И он вновь негромко засмеялся.
– Где-то имеется источник возмущений. Характеристика сигнала: постоянный ровный, не очень интенсивный, точечный. По всей вероятности единственный. Так полагает уважаемый Хикари Ишира. А он редко, очень редко ошибается…
Наставник прошелся из угла в угол, поднял усталый взор на Таргиза. – Постоянный, ровный источник возмущения – повторил Зоргорн. – Ты знаешь, я всегда доверял мнению Хикари, как лучшему аналитику, но в данном случае я убежден, Хикари – сан ошибается, потому… – он помедлил – потому что такие источники просто не могут появиться в данном месте и в данное время. Теоретически мысленный контакт с ней мог бы установить достаточно мощный сенситив. Но на практике это потребовало бы слишком много совершенно фантастических допущений. Кроме того, совершенно невероятно, чтобы какой угодно сенситив смог настолько подавить волевые качества фактотума.

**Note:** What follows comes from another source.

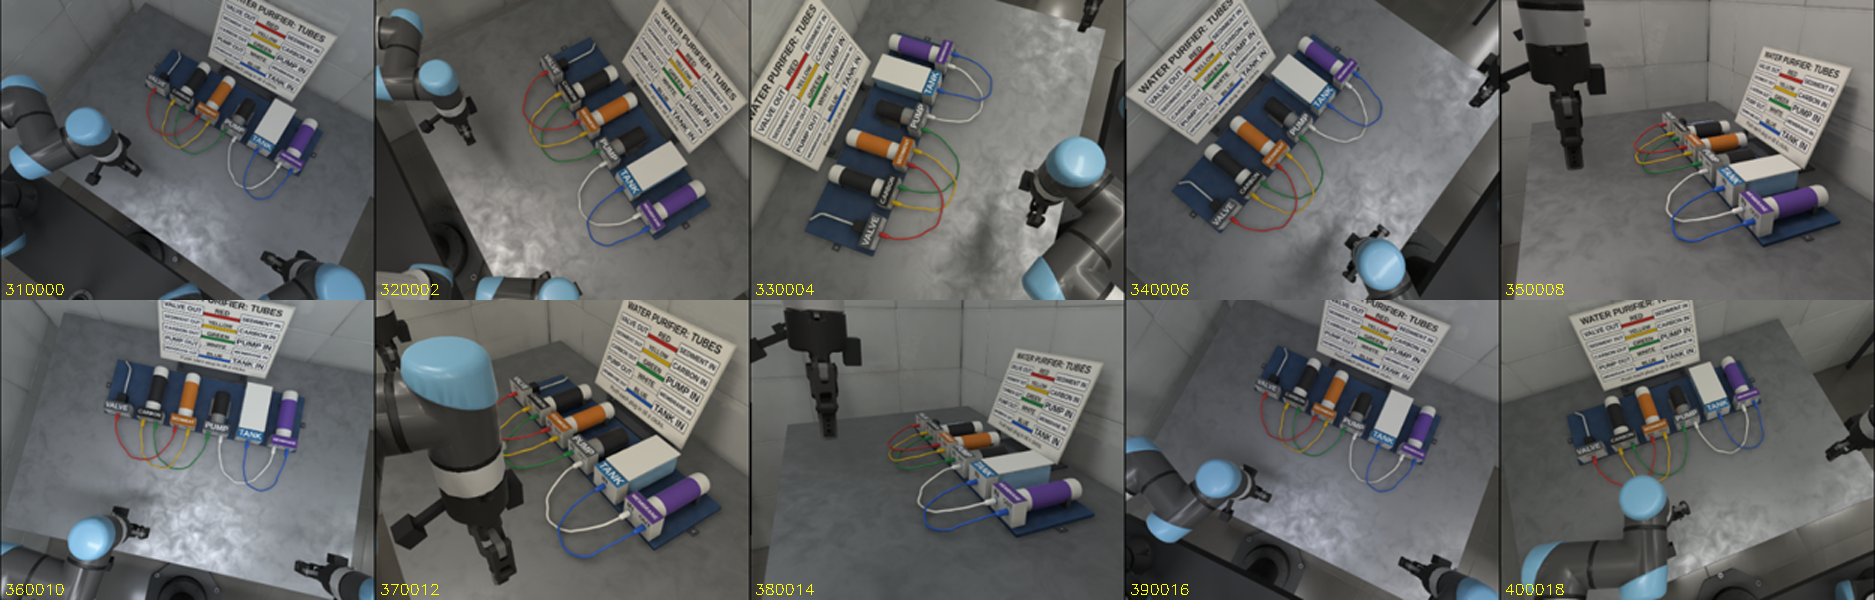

– Но тем не менее, результат налицо. Что будем делать?
– Что касается меня, – вступил в разговор Эст Хе, – я понимаю прекрасно, что свернув операцию мы понесли бы значительный ущерб в будущем. Если бы это зависело от меня, я бы отдал распоряжение закольцевать на нее всю получаемую Сому; даже воспользовался бы резервами. Было неясно – искренне ли он так думает, или ему сейчас просто хочется поддержать Наставника.
– Это не мне решать, – тяжело вздохнул Зоргорн, – я не Высший. Как бы то ни было, если не удастся предъявить реальных доказательств, что она вновь может стать управляемой, то всему конец…
Таргиз только теперь осознал все значение произнесенных вслух слов. И ему стало вдруг очень неуютно здесь, в этом залитом холодноватым светом круглом зале.
– Мои обязанности заставляют меня отлучиться, – бросил Таргиз, и повернулся к дверям, за которыми его ждал извилистый коридор операционного уровня.
На некоторое время он остановился у входа в один из рабочих залов. На противоположной стене сияла, переливаясь ровным зеленым светом, карта полушарий планеты. Одной из множества Земель среди бесконечного числа похожих и непохожих на нее; одной из тех, что доступны им.
Экран мигнул, и на месте прежнего изображения возникло иное, напоминающее разлохмаченный клубок.
Тысячи и тысячи тонких нитей разной длинны, отходящих друг от друга. Иные из них имели ярко розовый цвет, другие – синий, или бледно голубой. В некотором количестве присутствовал и зеленый цвет. Но больше всего было серых и черных. Розовые обозначали миры, ставшие источниками Сомы, оттенки синего – те, откуда приток живительной субстанции происходил только от случая к случаю, зеленые – те, откуда это было можно сделать.
Сома… Хлеб, вода, кровь Мидра, основа его существования… Иссякни вдруг ее поток, – Таргиз поежился от этой мысли, – и всем им предстоит скорый и мучительный конец…
Сидевший в мягком серебристом кресле перед экранами человек не глядел на экран, весь поглощенный происходящим на летящей перед ним доске для игры в амарунг.
Одна из разноцветных фигурок, висевших над ней, переместилась… Его невидимый партнер находился, может быть, за соседней стеной, а может – на другом конце Мира. Но ему было все равно. А если потребуется вдруг вмешательство оператора, следящие за потоком Сомы «модули» немедленно подадут сигнал.
Все как всегда, ничего не происходит. Всего лишь мелкий сбой в отлаженном механизме. Но грозящий обернуться для одного из повелителей Вселенной катастрофой.